Hari itu, tidak banyak yang dilakukan. Sore hari, kami
keluar ke pusat kecamatan untuk membeli makan. Banyak sekali bus yang ada di
pinggir jalan maupun sedang lewat mengarah ke kota. Heran sih, karena di
daerahku bus antar kecamatan masih belum seramai ini. Pusat kecamatannya juga
cukup ramai. Terdapat pasar, pertokoan, bahkan ada pusat perbelanjaan. Terdapat
alun-alun yang dikelilingi oleh perkantoran dan masjid raya. Cukup ramai untuk
ukuran kecamatan menurutku. Mirip dengan kota kecil.
-
Kamis, 7 Oktober 2021 -
Pagi ini cuaca masih tidak cerah. Awan menutupi langit
namun tidak turun hujan. Dendi mengajakku untuk berkunjung ke kolam ikannya, 500
meter dari rumahnya. Aku menurut. Pakan ikan (pelet) dibawa dan kami berjalan
menuju kolam. Ada 3 petak (jika tidak salah) yang diisi ikan mujair. Petak
kolam ini bersebelahan dengan sawah yang lumayan luas. Dari sini, pasar
Cikatomas bisa dilihat. Aku beri makan ikan-ikan tersebut dan mereka berebut
untuk memakan pelet yang aku lemparkan.
Dendi kemudian mengajak untuk membeli surabi.

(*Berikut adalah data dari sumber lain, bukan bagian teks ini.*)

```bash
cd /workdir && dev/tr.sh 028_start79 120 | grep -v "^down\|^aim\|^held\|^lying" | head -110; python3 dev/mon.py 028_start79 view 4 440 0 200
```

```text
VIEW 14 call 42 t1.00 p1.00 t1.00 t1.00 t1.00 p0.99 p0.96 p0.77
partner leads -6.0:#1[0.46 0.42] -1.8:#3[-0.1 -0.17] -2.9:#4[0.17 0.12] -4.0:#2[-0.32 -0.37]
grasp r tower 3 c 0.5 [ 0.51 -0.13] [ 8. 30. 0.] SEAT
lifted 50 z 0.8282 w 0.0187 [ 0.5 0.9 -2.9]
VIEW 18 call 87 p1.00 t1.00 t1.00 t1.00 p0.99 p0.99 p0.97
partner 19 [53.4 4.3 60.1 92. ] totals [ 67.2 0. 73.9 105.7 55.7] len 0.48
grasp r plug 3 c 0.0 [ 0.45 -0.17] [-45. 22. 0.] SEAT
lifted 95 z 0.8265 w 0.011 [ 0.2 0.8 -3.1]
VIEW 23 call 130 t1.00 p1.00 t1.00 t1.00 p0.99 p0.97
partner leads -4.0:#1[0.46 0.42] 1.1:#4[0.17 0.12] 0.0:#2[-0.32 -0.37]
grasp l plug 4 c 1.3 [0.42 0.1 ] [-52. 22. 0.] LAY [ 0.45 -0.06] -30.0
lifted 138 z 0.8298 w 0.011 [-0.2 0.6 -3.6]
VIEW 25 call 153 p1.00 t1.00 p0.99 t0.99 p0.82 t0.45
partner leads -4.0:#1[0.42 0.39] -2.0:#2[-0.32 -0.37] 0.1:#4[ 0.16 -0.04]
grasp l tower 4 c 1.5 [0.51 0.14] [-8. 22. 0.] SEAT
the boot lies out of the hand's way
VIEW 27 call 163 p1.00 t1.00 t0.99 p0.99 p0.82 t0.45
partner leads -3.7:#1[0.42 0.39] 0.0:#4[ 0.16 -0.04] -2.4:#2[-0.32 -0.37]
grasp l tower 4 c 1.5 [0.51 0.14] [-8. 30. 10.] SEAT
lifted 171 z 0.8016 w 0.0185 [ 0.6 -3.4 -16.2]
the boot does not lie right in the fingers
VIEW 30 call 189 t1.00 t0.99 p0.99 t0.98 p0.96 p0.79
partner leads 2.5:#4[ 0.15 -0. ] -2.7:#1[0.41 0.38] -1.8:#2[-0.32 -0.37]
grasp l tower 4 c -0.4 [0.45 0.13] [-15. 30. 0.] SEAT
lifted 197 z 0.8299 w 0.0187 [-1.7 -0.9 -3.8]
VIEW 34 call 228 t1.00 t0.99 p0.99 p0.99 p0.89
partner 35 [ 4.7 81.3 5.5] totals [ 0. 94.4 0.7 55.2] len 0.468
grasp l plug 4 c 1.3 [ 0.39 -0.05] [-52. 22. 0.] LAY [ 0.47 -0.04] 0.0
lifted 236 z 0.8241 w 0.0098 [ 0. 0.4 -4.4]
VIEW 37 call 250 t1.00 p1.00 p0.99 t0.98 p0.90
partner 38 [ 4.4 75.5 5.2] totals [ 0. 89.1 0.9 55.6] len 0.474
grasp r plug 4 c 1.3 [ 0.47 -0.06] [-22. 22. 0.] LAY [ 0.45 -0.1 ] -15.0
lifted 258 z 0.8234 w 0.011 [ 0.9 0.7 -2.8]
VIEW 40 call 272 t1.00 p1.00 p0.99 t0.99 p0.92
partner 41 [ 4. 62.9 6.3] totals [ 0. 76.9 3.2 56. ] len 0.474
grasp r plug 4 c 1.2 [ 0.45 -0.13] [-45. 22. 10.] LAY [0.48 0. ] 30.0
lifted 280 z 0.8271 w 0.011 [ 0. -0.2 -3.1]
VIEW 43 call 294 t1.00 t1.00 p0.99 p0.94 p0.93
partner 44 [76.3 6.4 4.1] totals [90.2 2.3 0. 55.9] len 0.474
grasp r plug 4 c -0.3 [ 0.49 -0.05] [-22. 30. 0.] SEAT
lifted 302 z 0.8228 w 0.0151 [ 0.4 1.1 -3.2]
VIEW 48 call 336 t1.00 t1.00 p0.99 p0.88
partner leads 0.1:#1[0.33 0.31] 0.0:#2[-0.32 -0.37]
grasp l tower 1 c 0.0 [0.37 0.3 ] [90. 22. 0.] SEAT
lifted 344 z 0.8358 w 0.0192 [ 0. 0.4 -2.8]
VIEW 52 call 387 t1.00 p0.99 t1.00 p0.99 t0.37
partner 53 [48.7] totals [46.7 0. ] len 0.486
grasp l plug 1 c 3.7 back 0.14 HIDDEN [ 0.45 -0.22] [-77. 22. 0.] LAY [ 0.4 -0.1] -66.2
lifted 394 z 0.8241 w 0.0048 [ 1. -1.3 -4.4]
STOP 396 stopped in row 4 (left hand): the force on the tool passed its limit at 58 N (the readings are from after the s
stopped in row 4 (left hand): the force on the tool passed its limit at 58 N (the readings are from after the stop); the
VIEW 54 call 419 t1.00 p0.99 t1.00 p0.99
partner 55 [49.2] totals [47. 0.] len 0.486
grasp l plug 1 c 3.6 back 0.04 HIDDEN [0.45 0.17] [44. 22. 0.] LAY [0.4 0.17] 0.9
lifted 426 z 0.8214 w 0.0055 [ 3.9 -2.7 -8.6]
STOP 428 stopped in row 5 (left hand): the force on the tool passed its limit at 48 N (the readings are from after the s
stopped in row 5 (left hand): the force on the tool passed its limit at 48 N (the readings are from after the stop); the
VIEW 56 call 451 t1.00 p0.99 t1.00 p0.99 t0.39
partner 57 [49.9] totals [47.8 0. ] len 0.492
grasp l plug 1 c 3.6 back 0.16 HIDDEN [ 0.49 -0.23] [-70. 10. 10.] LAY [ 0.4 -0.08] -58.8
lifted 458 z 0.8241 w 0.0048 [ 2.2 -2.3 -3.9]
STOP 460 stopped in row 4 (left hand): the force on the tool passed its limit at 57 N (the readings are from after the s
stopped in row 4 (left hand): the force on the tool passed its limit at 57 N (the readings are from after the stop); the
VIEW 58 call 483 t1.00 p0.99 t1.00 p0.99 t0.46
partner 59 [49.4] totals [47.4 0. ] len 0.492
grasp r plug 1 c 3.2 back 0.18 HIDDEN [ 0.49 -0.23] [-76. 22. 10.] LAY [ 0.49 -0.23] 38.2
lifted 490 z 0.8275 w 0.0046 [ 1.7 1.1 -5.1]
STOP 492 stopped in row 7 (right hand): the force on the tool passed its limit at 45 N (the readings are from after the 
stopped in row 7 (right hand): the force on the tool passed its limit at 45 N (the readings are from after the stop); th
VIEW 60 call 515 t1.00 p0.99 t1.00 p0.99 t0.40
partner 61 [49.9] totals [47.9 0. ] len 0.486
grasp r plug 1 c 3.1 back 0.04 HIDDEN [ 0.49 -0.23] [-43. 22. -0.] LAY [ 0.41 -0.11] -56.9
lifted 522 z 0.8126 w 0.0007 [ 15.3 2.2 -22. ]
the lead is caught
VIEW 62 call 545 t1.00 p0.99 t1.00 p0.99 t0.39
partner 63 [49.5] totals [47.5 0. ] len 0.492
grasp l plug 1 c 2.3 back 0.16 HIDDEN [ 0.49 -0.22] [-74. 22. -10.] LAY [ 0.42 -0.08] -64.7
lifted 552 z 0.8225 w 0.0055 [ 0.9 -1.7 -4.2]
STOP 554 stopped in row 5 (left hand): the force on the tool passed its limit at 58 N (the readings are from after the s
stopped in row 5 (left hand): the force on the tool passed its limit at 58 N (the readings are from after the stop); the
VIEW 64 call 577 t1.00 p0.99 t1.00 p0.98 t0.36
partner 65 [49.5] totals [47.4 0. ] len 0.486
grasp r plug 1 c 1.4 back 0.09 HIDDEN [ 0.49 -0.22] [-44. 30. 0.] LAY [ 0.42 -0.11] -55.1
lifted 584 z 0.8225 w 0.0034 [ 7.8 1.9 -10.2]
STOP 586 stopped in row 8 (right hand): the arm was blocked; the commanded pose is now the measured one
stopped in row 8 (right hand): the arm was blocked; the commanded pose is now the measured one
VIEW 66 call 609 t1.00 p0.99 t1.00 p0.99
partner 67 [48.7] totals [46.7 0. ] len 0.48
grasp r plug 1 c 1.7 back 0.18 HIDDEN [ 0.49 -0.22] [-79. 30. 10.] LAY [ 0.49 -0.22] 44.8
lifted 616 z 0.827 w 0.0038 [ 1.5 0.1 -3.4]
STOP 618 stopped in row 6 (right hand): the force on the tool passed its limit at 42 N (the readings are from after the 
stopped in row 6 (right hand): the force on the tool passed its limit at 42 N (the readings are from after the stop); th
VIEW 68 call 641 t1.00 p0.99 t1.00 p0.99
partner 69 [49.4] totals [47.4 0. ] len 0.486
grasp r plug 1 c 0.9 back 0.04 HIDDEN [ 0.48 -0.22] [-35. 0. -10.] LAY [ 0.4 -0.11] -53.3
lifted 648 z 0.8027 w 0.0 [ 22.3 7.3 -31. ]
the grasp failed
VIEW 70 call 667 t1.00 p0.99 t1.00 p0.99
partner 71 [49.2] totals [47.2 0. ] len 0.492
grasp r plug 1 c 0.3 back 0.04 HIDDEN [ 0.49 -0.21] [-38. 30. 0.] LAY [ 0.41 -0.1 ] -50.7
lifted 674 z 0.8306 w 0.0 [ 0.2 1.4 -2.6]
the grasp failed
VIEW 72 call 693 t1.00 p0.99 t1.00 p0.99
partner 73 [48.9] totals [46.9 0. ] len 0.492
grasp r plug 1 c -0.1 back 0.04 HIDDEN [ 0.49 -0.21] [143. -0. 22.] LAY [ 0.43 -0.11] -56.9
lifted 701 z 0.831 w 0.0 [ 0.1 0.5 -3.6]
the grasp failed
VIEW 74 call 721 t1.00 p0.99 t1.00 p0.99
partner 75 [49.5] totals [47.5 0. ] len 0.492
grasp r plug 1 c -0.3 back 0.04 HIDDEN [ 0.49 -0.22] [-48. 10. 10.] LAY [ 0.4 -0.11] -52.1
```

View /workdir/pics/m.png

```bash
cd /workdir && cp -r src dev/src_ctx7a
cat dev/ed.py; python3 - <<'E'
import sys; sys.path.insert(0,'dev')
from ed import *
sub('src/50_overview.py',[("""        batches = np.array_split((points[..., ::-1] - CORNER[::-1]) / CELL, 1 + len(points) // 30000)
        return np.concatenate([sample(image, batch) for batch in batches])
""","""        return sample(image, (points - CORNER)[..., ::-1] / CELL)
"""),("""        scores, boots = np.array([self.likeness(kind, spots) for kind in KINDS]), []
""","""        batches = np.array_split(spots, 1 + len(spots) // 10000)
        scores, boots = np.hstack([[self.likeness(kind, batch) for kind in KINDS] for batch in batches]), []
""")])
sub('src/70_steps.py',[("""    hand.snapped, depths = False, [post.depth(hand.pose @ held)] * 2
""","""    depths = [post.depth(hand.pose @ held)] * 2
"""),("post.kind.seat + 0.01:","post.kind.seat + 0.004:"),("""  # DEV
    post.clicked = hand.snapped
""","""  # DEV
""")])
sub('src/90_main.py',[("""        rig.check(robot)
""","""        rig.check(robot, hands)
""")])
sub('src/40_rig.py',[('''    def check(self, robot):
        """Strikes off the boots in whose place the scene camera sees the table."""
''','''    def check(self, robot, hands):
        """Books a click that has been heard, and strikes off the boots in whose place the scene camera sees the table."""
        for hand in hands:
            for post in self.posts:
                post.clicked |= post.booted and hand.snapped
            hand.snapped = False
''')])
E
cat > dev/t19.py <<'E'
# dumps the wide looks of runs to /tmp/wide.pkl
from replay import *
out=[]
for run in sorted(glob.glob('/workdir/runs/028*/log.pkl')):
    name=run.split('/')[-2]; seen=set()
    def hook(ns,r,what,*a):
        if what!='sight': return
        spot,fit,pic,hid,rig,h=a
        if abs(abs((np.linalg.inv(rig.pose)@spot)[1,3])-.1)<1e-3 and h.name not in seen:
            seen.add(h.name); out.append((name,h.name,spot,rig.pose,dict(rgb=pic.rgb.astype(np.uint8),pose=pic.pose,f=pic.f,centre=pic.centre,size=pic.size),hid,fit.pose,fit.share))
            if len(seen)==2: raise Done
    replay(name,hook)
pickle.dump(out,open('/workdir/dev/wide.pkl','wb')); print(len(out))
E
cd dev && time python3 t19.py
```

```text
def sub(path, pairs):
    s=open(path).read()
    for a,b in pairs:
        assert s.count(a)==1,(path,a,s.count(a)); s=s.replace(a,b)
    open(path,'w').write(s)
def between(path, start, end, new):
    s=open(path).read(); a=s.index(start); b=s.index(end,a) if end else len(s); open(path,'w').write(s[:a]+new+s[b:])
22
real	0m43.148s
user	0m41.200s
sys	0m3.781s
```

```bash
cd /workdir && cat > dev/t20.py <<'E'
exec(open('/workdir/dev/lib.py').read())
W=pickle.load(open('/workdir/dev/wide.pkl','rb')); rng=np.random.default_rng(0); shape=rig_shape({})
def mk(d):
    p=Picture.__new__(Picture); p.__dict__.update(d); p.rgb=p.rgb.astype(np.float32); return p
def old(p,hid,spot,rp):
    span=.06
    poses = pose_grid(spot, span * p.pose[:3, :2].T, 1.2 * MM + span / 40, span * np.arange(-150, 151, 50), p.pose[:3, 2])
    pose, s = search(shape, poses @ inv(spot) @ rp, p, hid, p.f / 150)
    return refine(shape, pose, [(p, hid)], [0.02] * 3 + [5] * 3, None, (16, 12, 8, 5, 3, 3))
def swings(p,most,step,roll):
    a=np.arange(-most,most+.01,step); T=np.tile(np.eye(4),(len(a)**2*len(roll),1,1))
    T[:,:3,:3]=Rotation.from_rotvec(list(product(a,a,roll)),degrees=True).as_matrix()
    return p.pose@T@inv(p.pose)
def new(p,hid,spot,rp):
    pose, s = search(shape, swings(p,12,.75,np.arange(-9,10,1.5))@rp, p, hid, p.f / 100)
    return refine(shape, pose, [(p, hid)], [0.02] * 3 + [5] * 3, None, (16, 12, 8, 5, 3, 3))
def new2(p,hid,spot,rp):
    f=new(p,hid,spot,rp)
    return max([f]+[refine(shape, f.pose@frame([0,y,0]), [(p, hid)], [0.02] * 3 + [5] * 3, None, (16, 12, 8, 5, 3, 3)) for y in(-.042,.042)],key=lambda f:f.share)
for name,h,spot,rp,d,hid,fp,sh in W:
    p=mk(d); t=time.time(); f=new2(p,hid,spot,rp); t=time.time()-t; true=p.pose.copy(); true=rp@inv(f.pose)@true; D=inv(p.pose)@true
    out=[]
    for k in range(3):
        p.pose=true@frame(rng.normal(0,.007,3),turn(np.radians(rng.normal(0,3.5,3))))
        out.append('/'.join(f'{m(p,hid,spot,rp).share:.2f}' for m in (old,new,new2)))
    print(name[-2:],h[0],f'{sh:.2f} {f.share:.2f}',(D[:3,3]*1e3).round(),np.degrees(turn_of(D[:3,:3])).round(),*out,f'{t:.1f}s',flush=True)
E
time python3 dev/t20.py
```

Kami
berjalan ke pinggir jalan besar untuk membeli surabi dan rempeyek dan kemudian
kembali kami bawa ke saung kolam. Kami makan camilan tersebut hingga habis.
Surabinya sama seperti di tempat Ardi. Tidak ada rasanya dan rasa gosongnya
kerasa (enak tapi). Merasa puas di kolam, kami akhirnya pulang ke rumah. Kami
bersiap untuk melakukan kegiatan selanjutnya (di bagian selanjutnya).